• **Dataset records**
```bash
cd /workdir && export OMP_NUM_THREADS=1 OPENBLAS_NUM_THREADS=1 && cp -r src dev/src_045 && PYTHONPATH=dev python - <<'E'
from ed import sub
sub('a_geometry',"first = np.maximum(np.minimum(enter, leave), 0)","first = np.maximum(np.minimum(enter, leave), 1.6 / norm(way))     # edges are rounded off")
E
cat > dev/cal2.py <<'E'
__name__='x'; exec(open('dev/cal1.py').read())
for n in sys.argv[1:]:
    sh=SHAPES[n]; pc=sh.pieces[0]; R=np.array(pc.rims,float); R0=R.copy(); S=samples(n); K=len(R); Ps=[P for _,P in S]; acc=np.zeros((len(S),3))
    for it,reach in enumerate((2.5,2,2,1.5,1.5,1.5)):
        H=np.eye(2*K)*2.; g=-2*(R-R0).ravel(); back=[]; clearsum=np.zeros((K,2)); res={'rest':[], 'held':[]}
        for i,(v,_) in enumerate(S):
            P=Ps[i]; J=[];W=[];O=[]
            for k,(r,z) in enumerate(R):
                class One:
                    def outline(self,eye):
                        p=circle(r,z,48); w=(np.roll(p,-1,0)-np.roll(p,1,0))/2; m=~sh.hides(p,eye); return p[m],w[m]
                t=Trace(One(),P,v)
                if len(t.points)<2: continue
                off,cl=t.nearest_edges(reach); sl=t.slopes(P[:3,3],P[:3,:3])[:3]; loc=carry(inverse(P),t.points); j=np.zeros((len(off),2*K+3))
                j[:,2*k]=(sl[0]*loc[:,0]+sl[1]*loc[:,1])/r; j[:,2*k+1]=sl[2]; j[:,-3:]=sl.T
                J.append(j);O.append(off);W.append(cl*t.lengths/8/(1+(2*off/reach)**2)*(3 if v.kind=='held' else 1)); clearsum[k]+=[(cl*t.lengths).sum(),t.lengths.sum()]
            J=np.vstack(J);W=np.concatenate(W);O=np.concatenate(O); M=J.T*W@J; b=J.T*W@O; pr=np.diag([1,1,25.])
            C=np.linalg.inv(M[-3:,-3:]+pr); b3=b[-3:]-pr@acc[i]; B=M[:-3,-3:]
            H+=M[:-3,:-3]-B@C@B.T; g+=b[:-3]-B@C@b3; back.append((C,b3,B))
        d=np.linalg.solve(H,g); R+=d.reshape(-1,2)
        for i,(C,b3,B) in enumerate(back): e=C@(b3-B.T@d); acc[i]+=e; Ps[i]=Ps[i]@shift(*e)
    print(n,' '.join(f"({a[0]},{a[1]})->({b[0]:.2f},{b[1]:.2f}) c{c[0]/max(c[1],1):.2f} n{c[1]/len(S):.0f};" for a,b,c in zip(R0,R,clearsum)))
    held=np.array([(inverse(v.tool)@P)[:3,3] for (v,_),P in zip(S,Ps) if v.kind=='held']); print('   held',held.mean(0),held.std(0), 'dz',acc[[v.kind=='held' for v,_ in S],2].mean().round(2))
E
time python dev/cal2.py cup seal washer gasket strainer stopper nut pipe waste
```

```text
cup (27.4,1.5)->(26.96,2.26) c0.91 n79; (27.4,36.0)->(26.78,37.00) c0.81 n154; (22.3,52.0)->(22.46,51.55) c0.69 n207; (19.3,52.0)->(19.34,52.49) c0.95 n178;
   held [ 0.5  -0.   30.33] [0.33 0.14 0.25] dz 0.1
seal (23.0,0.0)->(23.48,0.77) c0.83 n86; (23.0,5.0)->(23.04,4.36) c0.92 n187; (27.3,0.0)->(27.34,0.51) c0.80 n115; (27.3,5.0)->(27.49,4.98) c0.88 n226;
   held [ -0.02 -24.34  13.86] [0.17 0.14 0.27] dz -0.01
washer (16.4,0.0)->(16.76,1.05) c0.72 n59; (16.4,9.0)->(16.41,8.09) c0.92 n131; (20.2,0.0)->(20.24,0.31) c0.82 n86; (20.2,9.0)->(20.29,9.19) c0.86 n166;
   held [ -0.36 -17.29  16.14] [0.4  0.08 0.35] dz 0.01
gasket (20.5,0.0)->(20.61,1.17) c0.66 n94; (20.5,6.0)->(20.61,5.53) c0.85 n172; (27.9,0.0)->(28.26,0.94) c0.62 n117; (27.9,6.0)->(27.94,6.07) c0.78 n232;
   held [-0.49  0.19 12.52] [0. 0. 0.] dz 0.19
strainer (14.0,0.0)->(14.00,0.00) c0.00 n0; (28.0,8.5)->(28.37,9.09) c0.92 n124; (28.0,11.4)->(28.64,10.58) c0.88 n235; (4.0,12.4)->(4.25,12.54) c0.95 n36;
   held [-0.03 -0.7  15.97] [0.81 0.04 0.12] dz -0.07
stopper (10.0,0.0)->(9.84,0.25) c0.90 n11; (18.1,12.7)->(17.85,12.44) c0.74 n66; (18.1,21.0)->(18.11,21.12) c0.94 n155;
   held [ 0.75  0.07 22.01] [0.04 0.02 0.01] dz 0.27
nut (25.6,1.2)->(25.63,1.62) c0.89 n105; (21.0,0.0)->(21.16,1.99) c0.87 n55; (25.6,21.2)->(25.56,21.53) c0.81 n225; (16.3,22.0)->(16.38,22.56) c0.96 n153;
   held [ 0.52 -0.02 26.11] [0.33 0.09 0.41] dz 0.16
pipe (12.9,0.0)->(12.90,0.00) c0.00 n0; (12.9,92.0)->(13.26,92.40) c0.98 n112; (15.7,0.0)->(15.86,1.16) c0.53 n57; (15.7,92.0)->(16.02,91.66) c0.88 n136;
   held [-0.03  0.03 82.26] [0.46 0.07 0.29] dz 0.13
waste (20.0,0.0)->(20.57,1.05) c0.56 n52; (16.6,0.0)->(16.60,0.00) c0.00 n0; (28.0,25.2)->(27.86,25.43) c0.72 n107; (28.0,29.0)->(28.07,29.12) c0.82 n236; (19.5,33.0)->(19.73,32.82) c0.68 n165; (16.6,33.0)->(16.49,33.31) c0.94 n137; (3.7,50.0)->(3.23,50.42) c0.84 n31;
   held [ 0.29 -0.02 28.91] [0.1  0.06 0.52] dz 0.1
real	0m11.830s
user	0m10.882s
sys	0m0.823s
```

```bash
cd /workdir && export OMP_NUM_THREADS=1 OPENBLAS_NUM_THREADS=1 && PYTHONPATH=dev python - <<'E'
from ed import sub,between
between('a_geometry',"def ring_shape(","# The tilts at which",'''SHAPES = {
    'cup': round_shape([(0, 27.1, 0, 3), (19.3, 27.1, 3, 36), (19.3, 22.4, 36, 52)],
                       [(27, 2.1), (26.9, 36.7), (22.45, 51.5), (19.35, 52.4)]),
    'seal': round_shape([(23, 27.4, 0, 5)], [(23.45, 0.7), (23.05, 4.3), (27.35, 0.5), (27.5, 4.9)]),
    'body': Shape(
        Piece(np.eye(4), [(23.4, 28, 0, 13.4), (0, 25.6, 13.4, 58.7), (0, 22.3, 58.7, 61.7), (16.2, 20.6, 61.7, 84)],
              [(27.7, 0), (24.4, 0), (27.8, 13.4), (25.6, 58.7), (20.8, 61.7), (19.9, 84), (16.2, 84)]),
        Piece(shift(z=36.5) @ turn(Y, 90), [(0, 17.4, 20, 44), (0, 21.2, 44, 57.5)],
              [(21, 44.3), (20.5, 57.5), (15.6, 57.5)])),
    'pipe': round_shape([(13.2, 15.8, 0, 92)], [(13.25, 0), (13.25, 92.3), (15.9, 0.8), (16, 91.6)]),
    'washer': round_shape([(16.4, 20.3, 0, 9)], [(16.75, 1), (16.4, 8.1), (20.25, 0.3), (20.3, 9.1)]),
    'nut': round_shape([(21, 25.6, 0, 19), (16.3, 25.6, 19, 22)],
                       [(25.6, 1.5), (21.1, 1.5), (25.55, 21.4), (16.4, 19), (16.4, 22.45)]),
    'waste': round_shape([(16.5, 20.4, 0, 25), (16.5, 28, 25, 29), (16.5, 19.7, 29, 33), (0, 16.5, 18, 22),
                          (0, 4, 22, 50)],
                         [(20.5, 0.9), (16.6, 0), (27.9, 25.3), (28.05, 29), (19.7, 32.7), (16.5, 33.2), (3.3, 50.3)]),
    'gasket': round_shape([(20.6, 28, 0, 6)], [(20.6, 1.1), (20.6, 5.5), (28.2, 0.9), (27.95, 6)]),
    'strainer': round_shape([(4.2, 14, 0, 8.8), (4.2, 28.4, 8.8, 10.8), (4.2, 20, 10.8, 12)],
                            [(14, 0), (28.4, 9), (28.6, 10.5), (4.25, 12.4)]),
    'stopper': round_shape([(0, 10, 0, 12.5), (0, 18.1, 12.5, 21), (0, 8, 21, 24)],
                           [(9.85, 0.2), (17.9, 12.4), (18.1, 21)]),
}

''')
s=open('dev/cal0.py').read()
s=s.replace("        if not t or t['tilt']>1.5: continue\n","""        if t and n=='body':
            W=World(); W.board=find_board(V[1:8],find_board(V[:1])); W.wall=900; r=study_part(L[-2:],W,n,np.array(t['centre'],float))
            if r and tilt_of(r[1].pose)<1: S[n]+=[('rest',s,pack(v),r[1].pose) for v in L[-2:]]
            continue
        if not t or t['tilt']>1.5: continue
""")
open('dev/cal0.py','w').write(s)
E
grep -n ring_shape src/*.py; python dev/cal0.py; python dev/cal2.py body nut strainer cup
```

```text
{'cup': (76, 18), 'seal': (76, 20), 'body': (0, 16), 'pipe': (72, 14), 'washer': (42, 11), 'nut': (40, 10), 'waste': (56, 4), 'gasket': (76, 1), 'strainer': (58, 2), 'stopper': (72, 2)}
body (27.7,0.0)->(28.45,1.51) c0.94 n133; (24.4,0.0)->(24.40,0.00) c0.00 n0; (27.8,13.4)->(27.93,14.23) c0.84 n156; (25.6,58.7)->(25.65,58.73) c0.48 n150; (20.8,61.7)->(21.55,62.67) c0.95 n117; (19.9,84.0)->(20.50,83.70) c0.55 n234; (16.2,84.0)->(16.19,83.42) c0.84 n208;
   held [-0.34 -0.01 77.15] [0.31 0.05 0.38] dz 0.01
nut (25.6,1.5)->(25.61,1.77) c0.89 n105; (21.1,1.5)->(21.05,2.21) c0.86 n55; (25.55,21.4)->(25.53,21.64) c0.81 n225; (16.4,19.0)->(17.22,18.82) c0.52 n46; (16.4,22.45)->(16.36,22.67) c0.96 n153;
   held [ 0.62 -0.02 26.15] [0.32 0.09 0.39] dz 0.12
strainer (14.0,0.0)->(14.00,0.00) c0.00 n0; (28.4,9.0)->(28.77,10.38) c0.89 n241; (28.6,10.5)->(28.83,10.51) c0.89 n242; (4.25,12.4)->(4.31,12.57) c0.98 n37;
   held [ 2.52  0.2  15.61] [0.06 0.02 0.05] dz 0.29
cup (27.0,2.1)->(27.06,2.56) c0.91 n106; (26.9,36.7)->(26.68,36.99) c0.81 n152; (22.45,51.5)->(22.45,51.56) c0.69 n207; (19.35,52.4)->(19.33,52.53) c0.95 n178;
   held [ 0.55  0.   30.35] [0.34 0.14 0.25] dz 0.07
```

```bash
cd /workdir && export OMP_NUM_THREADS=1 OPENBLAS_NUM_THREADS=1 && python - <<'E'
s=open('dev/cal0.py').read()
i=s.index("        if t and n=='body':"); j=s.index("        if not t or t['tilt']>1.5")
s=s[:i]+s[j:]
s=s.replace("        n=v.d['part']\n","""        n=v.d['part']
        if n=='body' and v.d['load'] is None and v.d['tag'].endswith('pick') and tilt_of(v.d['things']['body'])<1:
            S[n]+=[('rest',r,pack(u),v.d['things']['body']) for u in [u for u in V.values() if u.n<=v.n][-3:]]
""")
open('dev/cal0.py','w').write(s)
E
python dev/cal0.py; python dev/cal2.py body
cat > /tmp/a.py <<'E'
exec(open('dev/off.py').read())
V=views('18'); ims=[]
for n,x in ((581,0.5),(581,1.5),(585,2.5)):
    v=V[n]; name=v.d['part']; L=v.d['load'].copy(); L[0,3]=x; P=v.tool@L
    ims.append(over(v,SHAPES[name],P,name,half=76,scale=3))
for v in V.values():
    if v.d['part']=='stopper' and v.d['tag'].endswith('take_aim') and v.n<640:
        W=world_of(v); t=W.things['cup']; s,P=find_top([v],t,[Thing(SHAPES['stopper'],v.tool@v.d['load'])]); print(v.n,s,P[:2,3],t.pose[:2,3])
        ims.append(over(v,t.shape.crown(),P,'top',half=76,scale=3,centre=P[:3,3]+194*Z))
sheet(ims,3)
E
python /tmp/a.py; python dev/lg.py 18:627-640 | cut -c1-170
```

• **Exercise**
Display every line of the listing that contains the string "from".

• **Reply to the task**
from ed import sub
from ed import sub,between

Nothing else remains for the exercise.